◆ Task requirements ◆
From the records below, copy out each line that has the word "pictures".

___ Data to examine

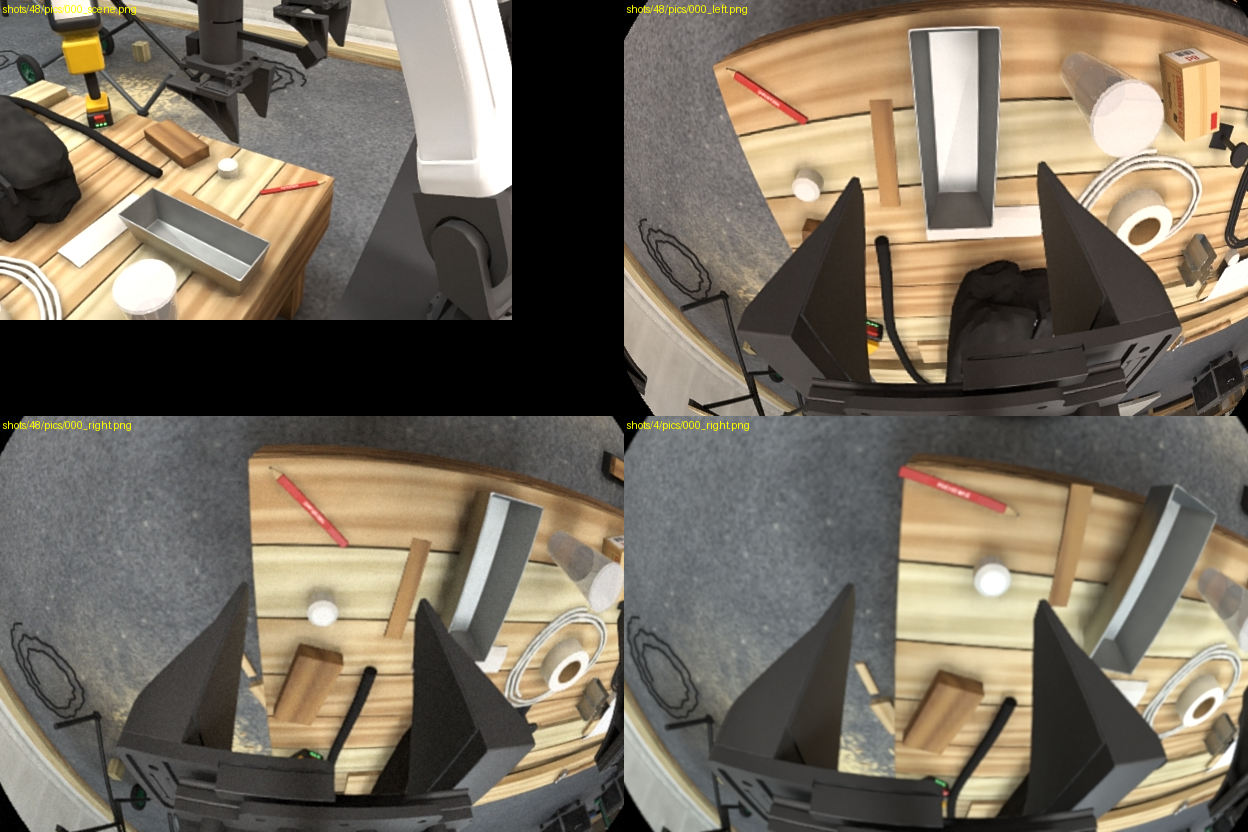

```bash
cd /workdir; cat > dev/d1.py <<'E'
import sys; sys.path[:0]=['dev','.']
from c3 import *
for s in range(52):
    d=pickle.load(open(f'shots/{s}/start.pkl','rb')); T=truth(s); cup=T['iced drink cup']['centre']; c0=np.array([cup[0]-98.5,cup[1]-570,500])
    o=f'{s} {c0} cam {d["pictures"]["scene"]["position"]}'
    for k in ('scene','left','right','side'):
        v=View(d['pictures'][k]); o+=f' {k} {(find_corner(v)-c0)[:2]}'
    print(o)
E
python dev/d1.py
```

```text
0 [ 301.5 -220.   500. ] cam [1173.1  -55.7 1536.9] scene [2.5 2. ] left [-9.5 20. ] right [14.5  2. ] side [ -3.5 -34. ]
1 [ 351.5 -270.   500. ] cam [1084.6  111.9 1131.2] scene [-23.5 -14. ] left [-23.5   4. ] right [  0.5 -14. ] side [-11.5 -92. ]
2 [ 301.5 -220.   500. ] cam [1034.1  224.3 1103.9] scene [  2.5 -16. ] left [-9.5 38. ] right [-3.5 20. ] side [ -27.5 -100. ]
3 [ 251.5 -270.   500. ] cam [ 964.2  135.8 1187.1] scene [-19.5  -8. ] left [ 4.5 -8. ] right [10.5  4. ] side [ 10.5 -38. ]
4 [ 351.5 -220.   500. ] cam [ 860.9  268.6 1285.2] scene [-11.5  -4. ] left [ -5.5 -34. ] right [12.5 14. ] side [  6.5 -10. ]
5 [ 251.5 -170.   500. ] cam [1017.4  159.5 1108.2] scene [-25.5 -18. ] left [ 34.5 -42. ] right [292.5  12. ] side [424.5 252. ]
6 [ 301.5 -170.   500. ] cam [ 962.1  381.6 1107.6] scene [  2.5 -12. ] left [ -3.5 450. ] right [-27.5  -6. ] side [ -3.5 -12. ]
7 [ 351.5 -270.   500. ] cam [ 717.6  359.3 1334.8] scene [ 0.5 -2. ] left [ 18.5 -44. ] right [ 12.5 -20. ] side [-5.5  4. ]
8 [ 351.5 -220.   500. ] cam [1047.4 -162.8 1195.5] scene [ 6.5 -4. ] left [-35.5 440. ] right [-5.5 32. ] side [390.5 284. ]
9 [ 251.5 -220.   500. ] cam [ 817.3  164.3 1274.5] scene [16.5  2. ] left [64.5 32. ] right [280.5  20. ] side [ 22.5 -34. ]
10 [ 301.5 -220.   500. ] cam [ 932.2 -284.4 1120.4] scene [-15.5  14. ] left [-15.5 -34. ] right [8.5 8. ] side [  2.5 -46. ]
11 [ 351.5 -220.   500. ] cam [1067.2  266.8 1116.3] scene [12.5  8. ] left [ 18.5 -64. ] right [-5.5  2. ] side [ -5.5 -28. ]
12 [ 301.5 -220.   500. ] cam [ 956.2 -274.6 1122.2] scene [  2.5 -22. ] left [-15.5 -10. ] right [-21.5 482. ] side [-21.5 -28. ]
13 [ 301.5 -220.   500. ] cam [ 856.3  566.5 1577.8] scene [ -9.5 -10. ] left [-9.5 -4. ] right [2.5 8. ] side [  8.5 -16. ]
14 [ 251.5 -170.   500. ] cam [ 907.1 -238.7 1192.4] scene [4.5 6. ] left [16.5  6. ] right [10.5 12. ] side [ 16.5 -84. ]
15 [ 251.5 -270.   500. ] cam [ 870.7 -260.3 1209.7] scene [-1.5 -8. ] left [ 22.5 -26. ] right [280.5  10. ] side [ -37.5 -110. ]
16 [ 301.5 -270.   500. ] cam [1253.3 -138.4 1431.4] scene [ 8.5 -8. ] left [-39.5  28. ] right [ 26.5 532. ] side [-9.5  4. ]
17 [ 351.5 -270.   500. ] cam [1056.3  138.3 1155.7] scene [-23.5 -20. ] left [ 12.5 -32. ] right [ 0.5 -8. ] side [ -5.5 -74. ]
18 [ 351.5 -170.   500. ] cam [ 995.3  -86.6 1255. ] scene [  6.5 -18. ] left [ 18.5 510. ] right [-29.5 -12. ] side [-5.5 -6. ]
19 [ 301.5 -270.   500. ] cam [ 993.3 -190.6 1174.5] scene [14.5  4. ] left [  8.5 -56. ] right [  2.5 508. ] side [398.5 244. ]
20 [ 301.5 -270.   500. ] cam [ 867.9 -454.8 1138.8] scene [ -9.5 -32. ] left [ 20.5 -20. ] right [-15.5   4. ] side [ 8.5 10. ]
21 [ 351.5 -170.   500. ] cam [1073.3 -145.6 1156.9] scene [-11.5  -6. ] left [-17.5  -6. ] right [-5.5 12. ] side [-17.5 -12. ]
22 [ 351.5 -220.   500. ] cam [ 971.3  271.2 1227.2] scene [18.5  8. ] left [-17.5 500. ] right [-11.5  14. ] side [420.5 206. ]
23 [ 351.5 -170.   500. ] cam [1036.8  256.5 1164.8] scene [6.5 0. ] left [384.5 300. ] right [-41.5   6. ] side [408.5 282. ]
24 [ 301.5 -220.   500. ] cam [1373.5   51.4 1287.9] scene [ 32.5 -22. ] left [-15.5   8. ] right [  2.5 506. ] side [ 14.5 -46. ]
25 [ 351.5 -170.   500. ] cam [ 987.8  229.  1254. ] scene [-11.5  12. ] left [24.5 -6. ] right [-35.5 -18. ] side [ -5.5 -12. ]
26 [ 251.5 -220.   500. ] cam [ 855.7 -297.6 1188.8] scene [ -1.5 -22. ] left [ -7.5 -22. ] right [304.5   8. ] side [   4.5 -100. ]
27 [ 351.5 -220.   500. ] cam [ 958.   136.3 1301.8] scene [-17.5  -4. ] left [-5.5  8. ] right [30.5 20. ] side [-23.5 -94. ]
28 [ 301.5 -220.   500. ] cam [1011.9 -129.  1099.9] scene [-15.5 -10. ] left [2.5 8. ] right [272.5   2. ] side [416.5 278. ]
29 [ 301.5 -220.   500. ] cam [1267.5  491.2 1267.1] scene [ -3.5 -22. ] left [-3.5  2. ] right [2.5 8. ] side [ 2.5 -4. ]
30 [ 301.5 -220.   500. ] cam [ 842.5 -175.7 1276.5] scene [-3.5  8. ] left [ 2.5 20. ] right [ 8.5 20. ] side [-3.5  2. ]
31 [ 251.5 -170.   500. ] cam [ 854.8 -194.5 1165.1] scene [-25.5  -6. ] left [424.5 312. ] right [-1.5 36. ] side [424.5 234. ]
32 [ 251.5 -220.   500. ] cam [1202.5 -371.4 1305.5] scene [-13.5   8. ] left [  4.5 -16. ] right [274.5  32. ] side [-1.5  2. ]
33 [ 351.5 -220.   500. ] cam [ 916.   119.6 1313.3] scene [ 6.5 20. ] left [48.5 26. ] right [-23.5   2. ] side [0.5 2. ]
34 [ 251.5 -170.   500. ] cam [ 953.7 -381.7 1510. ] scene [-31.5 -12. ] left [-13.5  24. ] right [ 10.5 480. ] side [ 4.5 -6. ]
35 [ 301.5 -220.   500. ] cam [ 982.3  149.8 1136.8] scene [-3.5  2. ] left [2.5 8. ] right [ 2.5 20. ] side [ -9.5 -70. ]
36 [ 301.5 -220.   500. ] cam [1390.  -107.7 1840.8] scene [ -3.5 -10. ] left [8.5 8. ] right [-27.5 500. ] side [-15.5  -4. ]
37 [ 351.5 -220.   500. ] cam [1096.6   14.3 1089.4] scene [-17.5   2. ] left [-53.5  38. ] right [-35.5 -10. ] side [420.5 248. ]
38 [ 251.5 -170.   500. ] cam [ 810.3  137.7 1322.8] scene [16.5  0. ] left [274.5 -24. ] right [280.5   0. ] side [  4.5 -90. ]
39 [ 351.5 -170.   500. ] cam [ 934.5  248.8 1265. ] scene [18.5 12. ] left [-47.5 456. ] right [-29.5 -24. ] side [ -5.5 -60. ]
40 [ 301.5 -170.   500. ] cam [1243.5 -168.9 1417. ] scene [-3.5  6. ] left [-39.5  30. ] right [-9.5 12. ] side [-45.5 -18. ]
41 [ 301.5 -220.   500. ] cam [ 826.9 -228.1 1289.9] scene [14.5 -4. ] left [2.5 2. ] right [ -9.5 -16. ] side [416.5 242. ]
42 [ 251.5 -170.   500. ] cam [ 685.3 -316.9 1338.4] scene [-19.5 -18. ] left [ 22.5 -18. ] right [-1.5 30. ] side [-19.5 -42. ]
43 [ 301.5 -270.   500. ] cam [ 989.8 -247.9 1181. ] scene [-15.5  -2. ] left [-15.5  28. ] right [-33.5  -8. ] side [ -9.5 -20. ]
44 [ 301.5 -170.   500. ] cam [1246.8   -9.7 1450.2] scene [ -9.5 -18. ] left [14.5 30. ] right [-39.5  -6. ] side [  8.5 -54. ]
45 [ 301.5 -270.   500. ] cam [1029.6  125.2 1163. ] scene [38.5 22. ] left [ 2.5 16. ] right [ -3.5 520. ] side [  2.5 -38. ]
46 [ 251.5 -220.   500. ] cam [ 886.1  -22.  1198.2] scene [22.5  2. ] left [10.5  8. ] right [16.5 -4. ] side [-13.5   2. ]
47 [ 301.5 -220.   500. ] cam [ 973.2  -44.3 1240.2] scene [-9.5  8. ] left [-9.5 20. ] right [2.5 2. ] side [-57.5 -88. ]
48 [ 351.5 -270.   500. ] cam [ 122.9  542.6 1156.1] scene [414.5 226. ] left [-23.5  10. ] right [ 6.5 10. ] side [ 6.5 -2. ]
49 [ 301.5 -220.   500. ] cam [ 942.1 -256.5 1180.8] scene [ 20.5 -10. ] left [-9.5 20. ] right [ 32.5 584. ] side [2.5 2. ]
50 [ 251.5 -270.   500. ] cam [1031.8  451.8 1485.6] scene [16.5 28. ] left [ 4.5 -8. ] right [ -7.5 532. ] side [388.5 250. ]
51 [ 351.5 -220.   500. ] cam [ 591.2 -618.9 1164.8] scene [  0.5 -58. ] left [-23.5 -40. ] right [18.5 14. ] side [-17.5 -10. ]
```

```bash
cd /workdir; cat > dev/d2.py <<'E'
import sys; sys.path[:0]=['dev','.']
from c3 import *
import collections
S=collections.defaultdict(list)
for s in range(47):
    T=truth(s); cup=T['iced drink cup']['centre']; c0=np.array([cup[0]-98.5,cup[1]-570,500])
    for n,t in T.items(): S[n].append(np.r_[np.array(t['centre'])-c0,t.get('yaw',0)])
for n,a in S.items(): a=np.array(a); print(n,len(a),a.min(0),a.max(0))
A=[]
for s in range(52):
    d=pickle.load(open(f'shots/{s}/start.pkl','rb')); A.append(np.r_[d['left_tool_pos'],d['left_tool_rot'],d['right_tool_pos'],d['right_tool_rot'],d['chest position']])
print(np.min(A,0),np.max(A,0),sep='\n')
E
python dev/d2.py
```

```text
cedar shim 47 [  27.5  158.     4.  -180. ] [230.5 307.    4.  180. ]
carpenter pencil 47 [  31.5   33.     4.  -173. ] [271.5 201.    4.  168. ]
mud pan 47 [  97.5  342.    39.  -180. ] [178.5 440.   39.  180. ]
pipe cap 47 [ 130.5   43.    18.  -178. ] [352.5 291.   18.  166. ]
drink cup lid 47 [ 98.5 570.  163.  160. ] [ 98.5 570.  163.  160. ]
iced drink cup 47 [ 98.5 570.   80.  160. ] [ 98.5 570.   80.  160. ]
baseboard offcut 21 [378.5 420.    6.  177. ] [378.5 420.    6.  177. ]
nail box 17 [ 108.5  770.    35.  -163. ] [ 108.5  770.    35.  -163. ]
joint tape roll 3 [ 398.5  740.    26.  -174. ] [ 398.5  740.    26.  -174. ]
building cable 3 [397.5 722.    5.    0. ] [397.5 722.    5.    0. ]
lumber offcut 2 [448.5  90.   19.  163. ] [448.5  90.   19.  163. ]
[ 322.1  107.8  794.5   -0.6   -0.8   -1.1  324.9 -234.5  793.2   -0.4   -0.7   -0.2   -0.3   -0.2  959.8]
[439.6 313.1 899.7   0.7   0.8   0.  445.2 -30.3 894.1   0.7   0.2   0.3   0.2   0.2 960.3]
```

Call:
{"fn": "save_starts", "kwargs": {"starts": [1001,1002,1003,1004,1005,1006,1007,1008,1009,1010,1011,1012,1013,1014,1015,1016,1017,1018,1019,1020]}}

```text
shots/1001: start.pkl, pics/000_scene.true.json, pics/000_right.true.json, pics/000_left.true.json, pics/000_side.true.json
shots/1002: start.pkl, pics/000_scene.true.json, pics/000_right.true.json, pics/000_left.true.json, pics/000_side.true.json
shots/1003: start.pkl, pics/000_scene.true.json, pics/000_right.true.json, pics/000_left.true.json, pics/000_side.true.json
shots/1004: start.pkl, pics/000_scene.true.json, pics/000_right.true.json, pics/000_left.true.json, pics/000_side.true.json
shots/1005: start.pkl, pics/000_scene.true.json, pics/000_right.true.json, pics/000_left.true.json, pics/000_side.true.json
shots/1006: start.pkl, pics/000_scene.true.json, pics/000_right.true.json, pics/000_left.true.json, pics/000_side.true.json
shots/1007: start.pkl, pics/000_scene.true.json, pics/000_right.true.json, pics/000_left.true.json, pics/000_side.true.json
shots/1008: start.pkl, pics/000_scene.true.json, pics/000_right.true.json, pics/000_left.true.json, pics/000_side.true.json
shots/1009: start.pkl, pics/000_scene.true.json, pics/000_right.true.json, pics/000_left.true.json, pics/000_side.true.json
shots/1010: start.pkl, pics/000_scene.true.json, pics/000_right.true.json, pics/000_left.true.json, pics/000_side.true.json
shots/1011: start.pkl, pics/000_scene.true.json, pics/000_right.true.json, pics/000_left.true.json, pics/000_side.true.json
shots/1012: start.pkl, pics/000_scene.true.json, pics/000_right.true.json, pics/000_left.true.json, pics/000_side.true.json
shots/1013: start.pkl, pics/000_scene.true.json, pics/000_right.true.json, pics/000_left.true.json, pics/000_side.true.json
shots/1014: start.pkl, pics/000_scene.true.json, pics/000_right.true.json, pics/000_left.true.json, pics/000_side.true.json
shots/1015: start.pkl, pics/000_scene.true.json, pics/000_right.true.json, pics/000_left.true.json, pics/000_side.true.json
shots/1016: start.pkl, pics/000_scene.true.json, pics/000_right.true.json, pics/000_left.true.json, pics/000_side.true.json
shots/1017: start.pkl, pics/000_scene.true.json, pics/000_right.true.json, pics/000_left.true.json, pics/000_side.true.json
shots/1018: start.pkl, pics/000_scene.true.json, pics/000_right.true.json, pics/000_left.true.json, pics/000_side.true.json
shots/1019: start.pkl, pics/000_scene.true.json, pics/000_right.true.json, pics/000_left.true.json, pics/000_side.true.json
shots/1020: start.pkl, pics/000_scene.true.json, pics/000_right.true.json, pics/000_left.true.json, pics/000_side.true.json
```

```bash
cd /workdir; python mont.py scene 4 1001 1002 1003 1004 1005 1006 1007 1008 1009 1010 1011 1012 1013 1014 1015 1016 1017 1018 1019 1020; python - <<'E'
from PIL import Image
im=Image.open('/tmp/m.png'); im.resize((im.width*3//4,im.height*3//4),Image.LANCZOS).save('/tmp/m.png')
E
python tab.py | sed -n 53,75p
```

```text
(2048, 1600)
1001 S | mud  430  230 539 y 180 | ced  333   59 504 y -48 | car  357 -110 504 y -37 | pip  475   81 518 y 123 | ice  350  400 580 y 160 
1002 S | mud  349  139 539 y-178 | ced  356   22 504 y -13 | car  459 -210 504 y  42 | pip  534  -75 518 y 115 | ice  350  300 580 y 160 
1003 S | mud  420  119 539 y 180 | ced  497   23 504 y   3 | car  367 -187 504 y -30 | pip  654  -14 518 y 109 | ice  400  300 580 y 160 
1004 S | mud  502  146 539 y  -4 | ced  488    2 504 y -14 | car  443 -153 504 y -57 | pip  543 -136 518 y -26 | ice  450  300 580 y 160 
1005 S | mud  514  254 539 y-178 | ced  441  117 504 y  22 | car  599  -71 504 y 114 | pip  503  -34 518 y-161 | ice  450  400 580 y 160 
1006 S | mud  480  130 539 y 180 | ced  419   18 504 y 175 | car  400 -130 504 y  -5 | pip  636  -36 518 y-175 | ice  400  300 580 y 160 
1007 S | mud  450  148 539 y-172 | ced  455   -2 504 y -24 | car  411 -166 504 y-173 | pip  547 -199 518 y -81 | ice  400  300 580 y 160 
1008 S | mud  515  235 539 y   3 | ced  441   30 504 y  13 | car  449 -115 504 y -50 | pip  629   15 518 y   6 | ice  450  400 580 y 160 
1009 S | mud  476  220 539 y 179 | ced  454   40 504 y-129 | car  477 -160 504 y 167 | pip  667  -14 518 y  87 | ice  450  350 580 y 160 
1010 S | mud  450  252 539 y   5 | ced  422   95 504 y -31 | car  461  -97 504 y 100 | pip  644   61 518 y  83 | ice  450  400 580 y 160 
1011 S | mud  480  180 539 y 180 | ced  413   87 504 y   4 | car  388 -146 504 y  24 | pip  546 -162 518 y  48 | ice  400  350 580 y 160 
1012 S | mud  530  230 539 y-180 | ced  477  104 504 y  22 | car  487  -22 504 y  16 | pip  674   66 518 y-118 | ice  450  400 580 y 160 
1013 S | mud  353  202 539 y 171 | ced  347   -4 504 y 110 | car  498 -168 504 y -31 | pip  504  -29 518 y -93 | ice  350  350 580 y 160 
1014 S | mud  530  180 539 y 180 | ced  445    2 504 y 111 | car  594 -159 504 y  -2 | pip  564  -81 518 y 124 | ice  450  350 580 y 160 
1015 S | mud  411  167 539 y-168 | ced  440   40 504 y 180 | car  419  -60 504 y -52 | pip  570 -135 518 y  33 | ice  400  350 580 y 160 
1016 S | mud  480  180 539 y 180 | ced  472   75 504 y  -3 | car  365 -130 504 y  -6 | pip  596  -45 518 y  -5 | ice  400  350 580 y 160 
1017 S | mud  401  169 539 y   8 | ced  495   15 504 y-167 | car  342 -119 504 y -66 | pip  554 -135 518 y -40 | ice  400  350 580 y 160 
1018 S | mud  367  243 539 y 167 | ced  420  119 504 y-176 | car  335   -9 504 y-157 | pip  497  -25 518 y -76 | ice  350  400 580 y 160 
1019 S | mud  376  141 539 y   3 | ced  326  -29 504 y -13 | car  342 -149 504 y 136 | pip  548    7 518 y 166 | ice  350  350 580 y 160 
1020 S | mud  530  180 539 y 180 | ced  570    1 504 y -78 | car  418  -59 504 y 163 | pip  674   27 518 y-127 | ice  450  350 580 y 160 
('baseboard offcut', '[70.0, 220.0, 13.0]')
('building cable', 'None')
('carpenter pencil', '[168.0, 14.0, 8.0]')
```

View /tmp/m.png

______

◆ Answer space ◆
    o=f'{s} {c0} cam {d["pictures"]["scene"]["position"]}'
        v=View(d['pictures'][k]); o+=f' {k} {(find_corner(v)-c0)[:2]}'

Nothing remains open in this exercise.